In the mid-1960s, Nam June Paik is living in a run-down studio in SoHo, struggling to make ends meet. But even as he jokes about his ongoing battle against cockroaches, he is building his network, seeking out support for his artist friends, and always experimenting with form. Paik’s vibrant personality is on full display in a letter from this period to musician David Tudor. Partially typewritten, partially handwritten, and full of wild punctuation and inside jokes, the letter’s main purpose is to help find work for his friend, Japanese musician Takehisa Kosugi.

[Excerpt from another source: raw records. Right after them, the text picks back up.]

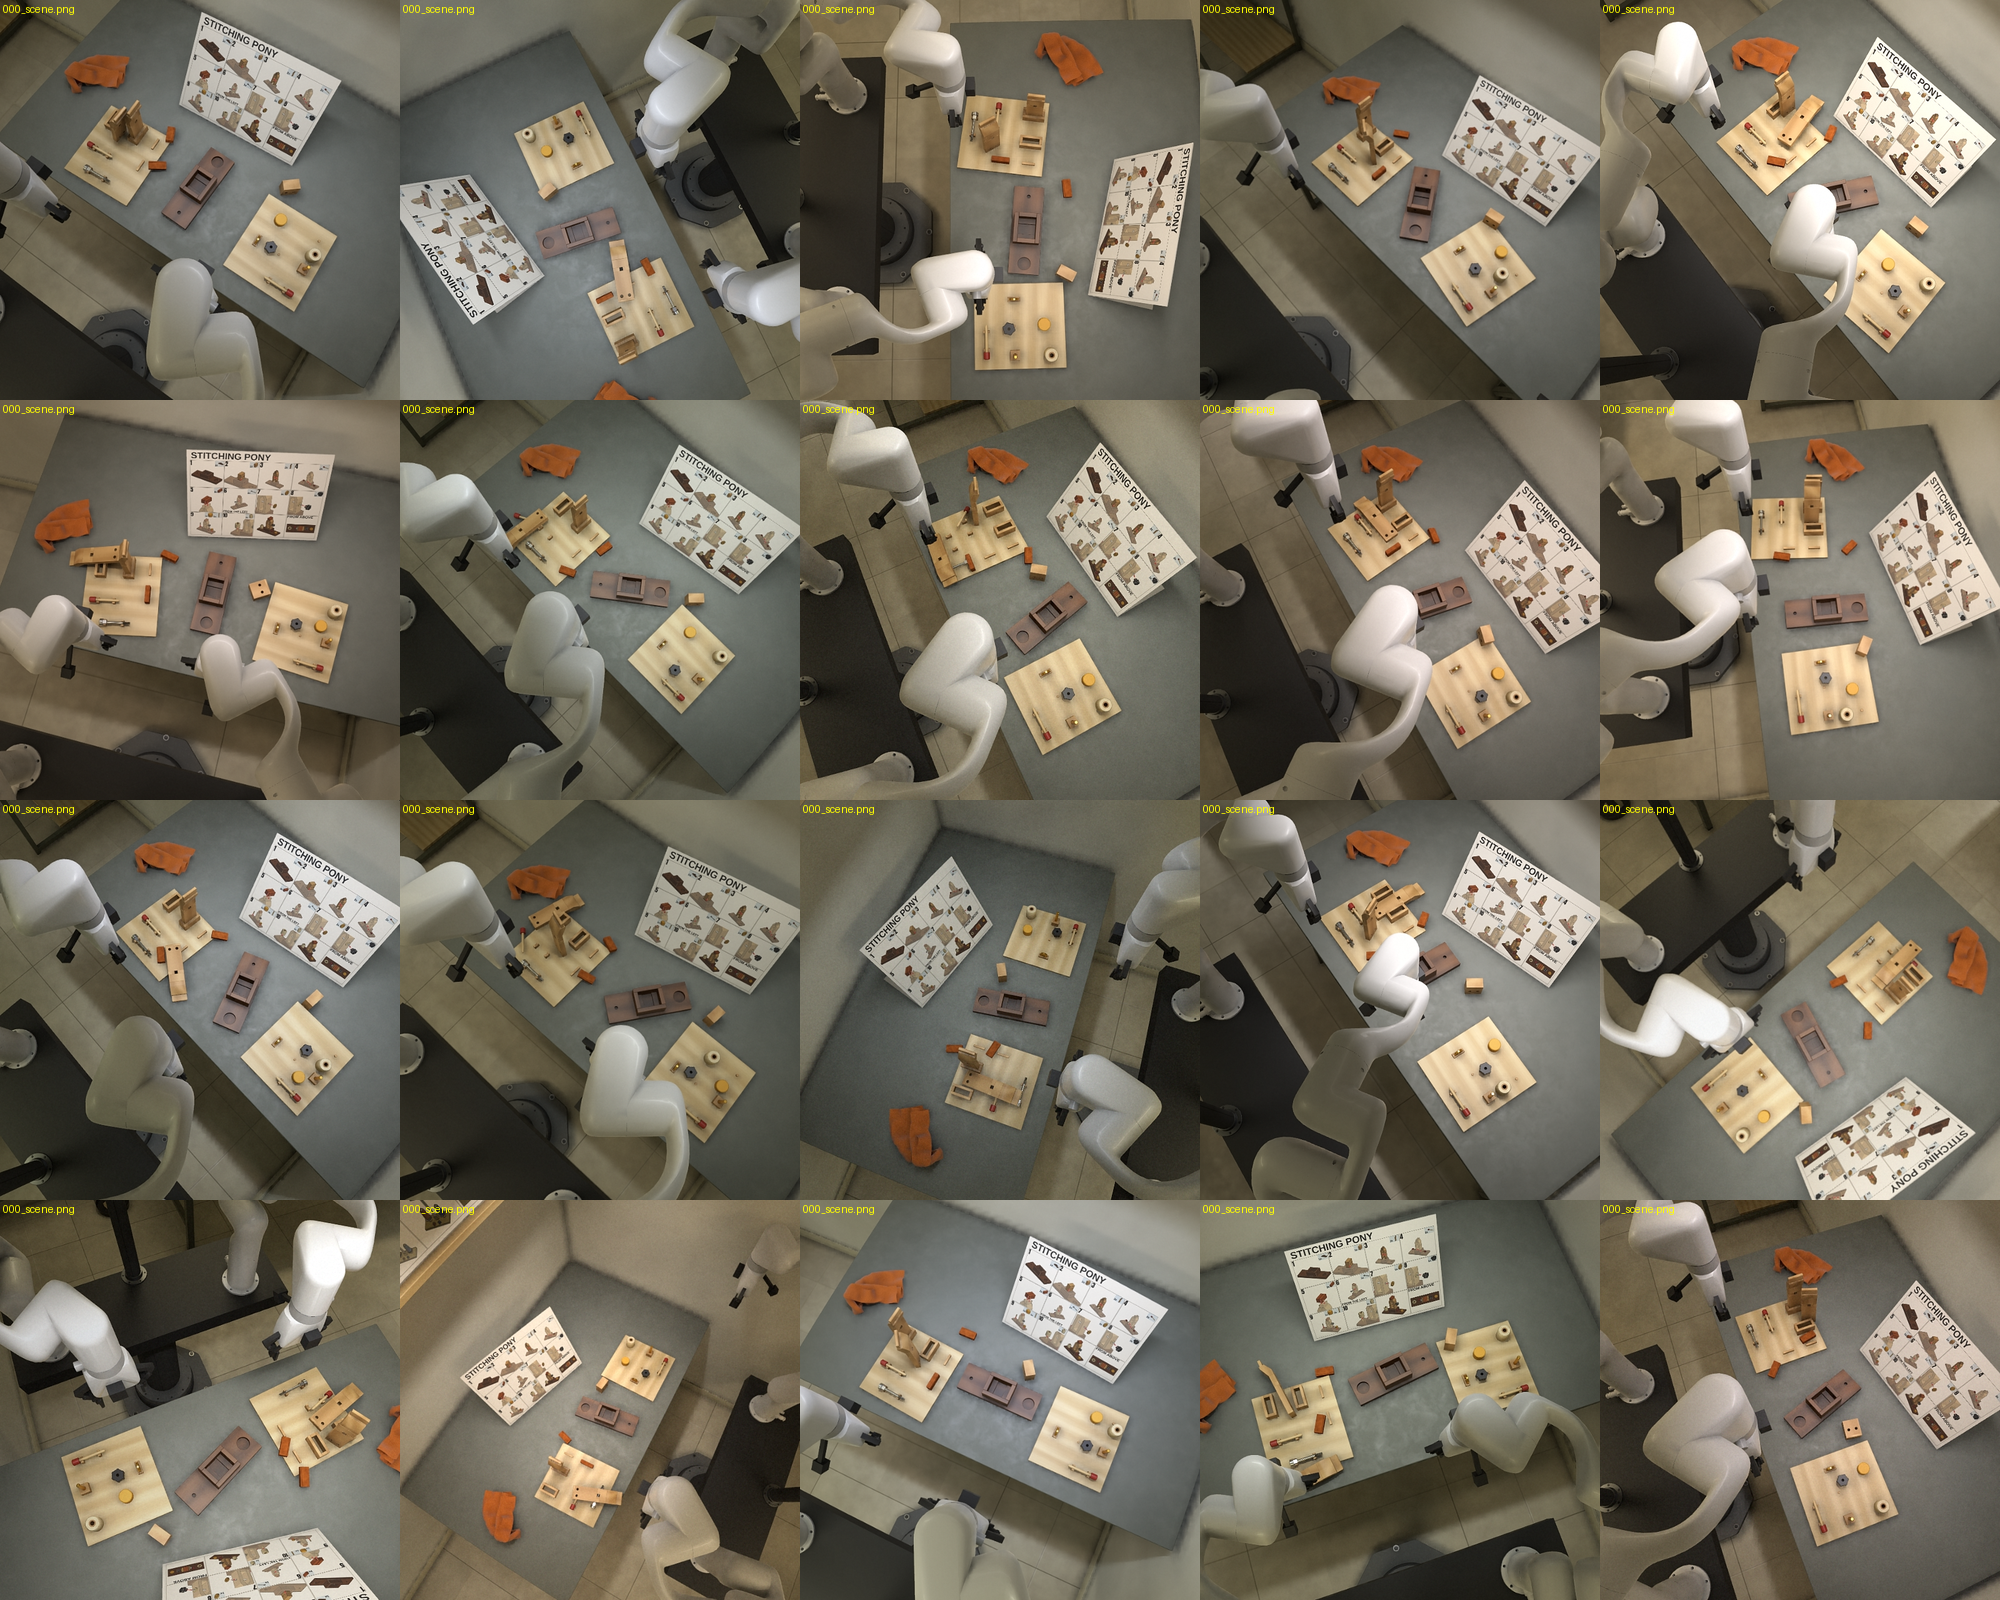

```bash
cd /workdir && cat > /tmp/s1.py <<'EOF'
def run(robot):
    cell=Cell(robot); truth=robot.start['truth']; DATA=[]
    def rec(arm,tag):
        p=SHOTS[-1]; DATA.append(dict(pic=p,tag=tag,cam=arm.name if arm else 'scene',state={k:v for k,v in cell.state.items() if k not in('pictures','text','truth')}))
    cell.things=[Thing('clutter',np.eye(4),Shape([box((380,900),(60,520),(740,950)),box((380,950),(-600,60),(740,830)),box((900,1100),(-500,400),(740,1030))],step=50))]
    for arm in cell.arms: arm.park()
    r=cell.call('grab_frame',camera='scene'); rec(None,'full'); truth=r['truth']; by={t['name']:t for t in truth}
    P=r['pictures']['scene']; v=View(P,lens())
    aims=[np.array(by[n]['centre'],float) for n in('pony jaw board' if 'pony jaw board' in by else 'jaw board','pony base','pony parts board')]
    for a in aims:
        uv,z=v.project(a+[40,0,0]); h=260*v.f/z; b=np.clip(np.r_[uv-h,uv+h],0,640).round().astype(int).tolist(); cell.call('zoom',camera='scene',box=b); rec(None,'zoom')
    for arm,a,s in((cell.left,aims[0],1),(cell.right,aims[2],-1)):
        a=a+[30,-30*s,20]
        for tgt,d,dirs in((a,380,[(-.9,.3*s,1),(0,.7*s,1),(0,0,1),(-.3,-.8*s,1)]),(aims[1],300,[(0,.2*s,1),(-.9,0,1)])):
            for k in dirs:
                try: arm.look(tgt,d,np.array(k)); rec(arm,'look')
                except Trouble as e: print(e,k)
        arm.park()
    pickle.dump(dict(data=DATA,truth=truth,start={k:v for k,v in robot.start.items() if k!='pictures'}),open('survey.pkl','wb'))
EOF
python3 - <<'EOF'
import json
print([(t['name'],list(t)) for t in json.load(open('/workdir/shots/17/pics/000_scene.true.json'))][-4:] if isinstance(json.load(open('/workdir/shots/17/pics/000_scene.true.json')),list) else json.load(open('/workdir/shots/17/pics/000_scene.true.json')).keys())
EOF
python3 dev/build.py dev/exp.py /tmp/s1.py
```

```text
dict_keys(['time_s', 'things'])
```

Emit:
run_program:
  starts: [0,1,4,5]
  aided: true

In this episode of Recording Artists: Intimate Addresses, you’ll meet the wildly charming artist whose theories on technology and our relationship to it remain eerily prescient today; the man who coined the phrase “electronic superhighway” and advocated for artists to be at the vanguard of using the newest tech; and the person who tirelessly looked out for his friends. Host Tess Taylor unpacks some of Paik’s best-known artworks and traces his evolving thinking about art and tech. Anna Deavere Smith reads the letter. Korean American artist Sueyeun Juliette Lee and art historian and conservator Hanna Hölling help you make sense of Paik’s networks—both personal and electronic—and his legacy.

The Getty Patron Program is a proud sponsor of this podcast.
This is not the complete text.